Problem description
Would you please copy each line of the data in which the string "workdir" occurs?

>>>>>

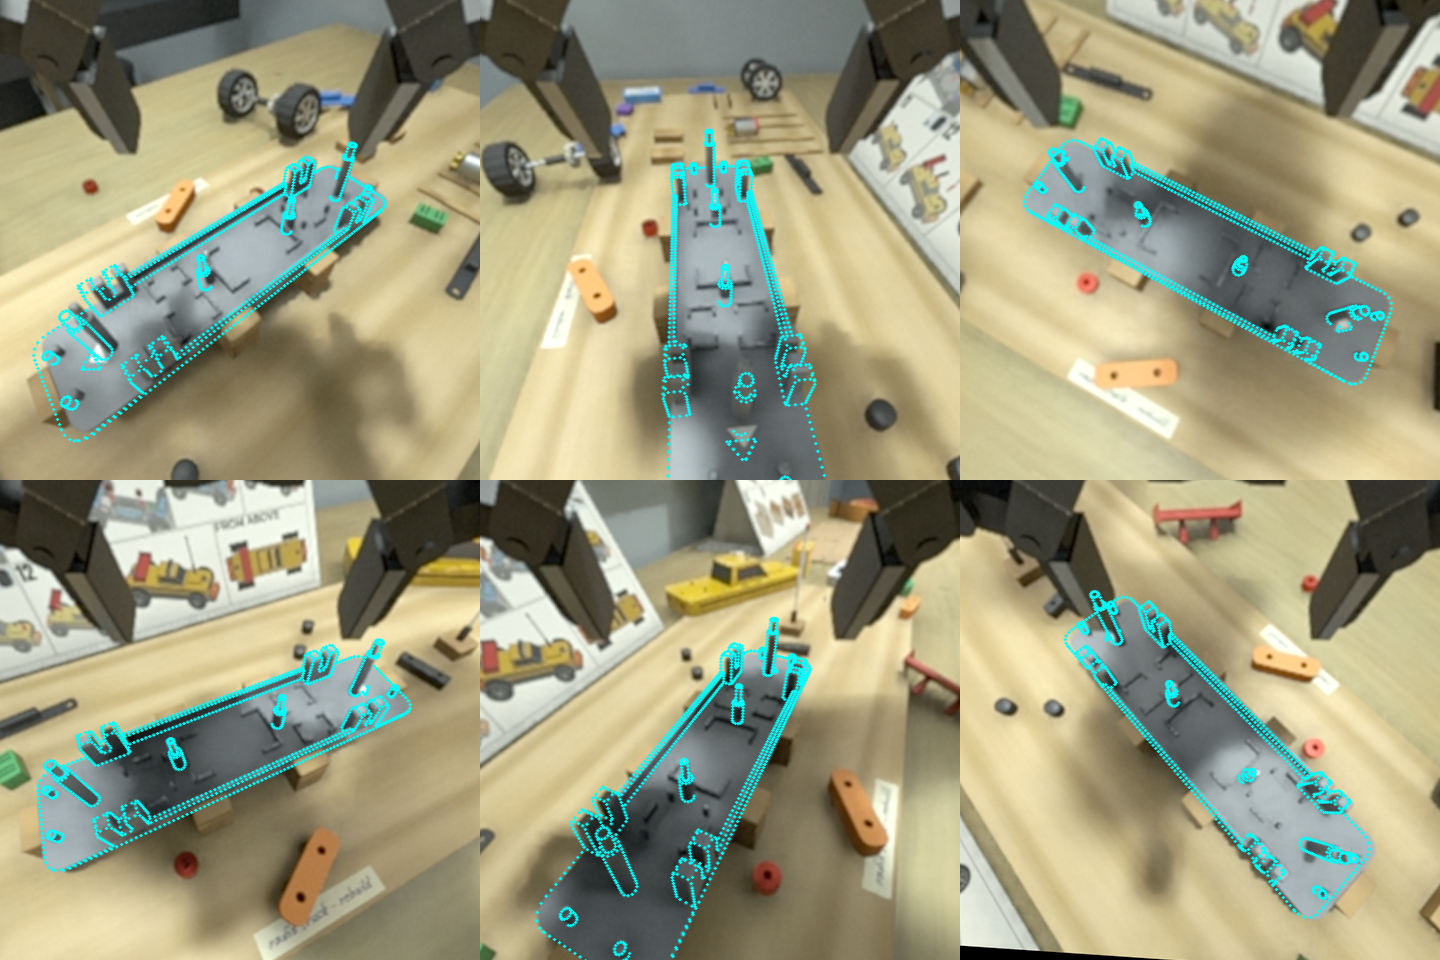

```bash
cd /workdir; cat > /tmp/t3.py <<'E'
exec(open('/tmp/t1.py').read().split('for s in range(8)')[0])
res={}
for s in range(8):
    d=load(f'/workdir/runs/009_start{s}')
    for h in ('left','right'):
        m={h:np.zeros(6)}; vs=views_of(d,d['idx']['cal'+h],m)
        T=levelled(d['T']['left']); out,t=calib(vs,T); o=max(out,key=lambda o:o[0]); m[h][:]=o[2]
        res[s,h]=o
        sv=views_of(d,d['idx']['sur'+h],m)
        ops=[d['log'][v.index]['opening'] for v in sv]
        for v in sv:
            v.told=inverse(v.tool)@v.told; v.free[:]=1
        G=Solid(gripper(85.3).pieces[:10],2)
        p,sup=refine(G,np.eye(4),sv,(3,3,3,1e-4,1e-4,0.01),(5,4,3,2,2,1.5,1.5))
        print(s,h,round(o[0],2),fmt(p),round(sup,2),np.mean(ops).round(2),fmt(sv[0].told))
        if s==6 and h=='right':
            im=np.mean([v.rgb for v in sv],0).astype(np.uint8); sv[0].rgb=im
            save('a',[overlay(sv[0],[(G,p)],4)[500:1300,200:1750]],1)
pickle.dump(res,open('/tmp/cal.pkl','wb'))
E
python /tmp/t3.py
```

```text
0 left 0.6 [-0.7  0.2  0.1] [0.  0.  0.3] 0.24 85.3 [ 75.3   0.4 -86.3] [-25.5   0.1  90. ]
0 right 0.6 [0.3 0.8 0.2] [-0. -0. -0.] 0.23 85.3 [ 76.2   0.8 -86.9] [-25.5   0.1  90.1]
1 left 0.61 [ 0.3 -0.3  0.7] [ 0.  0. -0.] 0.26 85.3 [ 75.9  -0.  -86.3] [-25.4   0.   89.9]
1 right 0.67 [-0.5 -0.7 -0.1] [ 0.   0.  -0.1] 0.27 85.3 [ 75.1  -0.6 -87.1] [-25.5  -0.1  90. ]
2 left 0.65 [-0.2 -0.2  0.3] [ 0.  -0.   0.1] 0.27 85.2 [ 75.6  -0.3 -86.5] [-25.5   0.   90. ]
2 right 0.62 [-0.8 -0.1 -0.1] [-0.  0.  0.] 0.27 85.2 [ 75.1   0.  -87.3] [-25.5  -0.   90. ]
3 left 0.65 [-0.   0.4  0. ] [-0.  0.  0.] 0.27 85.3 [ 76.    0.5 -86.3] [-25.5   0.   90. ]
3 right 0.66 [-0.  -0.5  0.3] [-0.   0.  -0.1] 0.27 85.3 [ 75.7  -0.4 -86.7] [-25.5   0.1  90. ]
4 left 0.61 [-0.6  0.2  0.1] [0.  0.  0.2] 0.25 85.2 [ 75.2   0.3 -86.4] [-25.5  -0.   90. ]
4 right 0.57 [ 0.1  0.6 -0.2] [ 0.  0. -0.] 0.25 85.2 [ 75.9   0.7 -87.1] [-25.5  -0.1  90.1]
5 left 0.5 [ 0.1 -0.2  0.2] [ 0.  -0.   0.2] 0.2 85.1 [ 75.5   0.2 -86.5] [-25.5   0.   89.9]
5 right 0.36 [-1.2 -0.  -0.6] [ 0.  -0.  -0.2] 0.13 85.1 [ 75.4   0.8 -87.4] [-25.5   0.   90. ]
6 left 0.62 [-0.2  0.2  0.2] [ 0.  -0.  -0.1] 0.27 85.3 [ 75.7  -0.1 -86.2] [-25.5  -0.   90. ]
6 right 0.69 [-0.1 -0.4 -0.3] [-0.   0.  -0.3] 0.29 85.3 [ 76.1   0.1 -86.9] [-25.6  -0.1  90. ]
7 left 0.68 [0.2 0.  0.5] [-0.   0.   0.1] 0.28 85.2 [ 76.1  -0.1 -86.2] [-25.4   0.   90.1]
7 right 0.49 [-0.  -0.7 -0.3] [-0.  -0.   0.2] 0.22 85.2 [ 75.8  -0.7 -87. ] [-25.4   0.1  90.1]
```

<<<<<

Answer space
cd /workdir; cat > /tmp/t3.py <<'E'
    d=load(f'/workdir/runs/009_start{s}')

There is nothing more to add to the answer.